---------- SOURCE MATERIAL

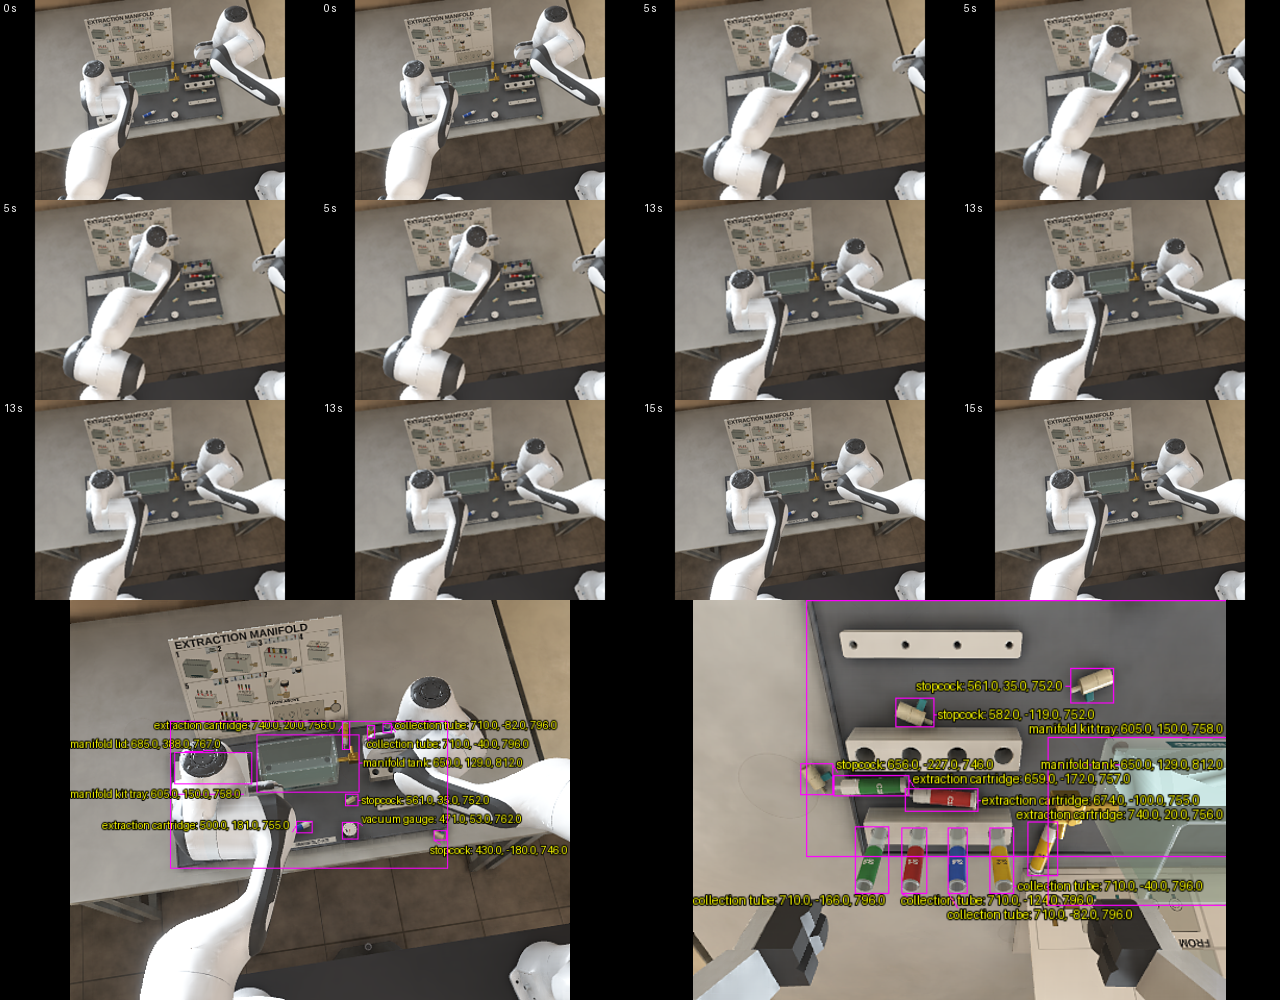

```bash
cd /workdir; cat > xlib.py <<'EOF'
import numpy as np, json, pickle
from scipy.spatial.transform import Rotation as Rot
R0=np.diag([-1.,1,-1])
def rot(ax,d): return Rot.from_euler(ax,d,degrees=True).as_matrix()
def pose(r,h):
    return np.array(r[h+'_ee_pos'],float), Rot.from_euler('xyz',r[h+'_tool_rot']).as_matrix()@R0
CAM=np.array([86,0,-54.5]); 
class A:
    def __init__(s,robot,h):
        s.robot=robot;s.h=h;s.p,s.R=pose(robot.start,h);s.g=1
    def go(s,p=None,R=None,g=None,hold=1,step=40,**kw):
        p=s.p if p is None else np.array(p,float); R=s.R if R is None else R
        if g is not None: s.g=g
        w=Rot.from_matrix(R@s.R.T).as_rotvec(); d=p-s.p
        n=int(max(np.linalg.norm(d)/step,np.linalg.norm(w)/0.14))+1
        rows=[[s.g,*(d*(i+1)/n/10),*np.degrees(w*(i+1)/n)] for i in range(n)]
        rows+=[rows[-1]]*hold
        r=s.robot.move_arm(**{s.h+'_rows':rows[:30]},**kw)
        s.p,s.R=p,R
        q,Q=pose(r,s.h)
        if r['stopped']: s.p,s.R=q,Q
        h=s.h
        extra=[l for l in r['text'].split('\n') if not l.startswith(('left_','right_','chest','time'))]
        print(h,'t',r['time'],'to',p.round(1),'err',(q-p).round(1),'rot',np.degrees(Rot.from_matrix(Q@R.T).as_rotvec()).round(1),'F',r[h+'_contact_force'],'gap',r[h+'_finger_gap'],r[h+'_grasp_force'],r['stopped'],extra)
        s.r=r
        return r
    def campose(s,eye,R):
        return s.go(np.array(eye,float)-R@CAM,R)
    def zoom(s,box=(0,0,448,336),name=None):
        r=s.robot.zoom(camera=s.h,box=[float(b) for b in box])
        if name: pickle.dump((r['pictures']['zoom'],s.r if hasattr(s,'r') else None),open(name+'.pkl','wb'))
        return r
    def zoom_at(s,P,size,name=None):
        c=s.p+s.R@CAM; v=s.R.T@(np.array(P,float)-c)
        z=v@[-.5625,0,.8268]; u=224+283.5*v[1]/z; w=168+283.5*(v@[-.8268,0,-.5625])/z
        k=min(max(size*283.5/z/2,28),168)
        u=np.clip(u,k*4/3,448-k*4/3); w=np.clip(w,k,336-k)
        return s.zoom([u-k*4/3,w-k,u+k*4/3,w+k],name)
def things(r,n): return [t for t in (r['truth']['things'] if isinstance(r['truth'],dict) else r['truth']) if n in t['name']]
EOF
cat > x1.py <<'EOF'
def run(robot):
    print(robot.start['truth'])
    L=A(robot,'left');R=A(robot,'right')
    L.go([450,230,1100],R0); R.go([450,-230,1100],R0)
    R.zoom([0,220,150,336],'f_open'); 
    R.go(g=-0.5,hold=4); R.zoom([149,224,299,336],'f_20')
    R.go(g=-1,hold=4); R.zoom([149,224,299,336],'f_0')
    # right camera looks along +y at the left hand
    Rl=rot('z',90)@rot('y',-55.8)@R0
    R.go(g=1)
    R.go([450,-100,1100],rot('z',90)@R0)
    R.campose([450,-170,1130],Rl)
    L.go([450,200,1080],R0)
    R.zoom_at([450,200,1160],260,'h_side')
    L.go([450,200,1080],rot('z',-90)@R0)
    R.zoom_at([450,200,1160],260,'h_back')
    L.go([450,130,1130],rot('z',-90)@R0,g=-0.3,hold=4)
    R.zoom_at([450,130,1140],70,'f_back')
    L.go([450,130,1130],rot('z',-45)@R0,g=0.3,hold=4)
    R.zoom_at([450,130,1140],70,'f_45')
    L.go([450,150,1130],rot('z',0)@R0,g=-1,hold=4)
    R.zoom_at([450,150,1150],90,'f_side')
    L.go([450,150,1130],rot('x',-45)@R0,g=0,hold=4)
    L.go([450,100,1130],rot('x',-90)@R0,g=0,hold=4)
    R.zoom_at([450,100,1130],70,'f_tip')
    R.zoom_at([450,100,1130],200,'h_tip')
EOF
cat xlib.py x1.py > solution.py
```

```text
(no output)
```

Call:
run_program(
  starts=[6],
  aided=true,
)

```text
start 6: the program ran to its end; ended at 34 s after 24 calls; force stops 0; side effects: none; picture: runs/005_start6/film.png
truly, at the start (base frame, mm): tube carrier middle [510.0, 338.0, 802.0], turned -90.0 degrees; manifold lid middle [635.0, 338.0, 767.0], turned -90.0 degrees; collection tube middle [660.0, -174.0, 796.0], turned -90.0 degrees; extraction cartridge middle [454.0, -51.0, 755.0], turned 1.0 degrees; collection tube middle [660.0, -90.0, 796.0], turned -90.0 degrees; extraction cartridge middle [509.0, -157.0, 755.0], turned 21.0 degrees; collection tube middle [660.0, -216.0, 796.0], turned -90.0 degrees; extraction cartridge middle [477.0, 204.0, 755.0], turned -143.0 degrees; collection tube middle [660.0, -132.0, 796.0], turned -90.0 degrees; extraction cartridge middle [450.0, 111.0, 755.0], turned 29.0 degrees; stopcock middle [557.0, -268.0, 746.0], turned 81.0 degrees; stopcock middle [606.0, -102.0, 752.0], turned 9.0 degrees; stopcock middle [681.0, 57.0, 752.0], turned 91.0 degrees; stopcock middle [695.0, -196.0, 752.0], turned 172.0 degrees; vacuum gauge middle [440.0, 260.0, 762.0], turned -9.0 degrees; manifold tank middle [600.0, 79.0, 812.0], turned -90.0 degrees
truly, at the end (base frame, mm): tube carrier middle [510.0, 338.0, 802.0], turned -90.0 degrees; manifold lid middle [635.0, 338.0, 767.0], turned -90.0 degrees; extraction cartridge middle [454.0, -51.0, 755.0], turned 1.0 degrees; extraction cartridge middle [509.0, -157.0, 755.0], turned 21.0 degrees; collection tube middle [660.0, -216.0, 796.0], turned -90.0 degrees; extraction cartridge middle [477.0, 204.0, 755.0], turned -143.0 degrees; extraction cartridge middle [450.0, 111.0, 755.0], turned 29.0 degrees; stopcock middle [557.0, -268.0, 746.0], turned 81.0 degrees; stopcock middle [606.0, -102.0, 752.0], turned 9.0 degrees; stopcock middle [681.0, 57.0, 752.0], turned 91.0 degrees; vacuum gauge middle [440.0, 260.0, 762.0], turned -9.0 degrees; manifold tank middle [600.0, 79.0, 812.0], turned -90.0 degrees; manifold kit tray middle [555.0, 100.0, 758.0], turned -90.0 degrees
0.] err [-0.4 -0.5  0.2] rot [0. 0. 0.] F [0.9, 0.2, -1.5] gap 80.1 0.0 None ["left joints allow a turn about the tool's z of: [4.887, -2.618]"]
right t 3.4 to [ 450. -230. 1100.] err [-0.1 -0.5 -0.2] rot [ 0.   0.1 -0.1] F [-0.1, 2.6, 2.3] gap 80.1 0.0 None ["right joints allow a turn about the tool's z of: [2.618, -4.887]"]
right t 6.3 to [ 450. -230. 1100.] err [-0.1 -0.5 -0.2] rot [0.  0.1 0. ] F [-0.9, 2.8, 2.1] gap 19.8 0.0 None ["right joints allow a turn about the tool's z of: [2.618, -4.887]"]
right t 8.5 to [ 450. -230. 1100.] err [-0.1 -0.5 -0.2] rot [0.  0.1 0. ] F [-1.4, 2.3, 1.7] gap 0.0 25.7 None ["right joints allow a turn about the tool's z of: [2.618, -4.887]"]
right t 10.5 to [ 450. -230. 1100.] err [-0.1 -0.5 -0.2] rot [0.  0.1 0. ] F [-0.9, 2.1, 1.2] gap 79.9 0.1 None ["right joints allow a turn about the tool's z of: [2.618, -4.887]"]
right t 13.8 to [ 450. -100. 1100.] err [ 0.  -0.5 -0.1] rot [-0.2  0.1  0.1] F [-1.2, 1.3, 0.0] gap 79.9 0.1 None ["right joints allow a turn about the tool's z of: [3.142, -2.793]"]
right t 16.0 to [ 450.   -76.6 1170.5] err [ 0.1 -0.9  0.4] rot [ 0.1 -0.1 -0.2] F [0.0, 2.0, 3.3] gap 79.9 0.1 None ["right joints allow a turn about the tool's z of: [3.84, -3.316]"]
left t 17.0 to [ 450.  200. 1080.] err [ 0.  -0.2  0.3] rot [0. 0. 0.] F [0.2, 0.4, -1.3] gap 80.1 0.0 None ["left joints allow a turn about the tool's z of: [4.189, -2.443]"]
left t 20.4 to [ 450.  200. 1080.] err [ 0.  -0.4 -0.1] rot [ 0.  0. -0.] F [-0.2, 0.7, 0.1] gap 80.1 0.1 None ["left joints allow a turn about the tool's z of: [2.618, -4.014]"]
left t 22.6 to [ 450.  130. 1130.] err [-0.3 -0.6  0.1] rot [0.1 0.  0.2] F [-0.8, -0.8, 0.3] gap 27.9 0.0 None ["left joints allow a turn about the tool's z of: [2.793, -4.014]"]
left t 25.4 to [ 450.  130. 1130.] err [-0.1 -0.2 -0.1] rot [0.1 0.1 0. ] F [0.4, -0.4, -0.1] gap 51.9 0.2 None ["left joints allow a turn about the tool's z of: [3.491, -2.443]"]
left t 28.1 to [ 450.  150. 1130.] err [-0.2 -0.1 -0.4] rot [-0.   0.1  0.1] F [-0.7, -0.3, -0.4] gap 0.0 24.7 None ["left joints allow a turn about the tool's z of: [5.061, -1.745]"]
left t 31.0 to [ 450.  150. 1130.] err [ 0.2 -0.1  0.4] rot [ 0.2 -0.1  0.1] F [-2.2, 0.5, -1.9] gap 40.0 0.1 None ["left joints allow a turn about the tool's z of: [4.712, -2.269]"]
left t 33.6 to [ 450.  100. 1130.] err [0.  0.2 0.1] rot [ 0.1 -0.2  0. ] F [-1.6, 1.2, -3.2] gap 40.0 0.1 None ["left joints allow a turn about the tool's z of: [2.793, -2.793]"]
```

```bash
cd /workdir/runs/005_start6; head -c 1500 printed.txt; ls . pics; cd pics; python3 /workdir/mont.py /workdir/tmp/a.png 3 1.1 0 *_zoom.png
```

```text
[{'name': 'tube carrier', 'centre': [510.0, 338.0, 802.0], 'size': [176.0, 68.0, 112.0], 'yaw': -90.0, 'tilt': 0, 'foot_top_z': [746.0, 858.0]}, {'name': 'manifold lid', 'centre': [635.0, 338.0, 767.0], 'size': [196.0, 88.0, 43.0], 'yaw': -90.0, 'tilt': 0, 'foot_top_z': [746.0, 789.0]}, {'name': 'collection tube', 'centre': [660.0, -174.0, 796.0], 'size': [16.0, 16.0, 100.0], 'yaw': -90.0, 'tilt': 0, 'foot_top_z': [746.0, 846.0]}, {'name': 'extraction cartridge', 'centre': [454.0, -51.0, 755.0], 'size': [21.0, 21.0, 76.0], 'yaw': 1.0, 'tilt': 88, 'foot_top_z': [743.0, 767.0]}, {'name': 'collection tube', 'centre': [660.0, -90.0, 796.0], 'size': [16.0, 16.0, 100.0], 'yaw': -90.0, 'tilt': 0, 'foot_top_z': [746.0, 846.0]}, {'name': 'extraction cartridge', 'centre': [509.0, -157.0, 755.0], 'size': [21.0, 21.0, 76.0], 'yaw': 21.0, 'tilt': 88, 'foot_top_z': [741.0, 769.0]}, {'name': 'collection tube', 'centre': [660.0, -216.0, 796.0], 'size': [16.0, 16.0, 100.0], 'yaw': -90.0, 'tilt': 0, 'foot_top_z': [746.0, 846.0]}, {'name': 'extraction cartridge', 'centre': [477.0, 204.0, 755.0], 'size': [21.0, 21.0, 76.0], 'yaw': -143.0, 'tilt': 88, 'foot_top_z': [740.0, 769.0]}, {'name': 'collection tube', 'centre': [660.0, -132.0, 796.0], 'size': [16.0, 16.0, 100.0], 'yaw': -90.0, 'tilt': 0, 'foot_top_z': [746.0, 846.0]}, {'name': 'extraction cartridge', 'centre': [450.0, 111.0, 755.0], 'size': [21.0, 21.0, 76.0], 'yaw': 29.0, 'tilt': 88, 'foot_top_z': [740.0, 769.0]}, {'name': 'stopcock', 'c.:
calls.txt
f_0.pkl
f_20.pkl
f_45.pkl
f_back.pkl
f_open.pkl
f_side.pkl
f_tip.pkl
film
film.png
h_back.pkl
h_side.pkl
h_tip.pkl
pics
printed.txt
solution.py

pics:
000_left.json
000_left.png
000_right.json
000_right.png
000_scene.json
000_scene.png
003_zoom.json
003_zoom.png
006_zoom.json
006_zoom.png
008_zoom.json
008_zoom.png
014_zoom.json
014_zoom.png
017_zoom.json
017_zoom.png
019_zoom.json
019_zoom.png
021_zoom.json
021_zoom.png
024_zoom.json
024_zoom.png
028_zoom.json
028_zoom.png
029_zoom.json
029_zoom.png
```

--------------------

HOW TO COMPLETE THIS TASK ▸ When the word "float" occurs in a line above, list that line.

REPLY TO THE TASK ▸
    return np.array(r[h+'_ee_pos'],float), Rot.from_euler('xyz',r[h+'_tool_rot']).as_matrix()@R0
        p=s.p if p is None else np.array(p,float); R=s.R if R is None else R
        return s.go(np.array(eye,float)-R@CAM,R)
        r=s.robot.zoom(camera=s.h,box=[float(b) for b in box])
        c=s.p+s.R@CAM; v=s.R.T@(np.array(P,float)-c)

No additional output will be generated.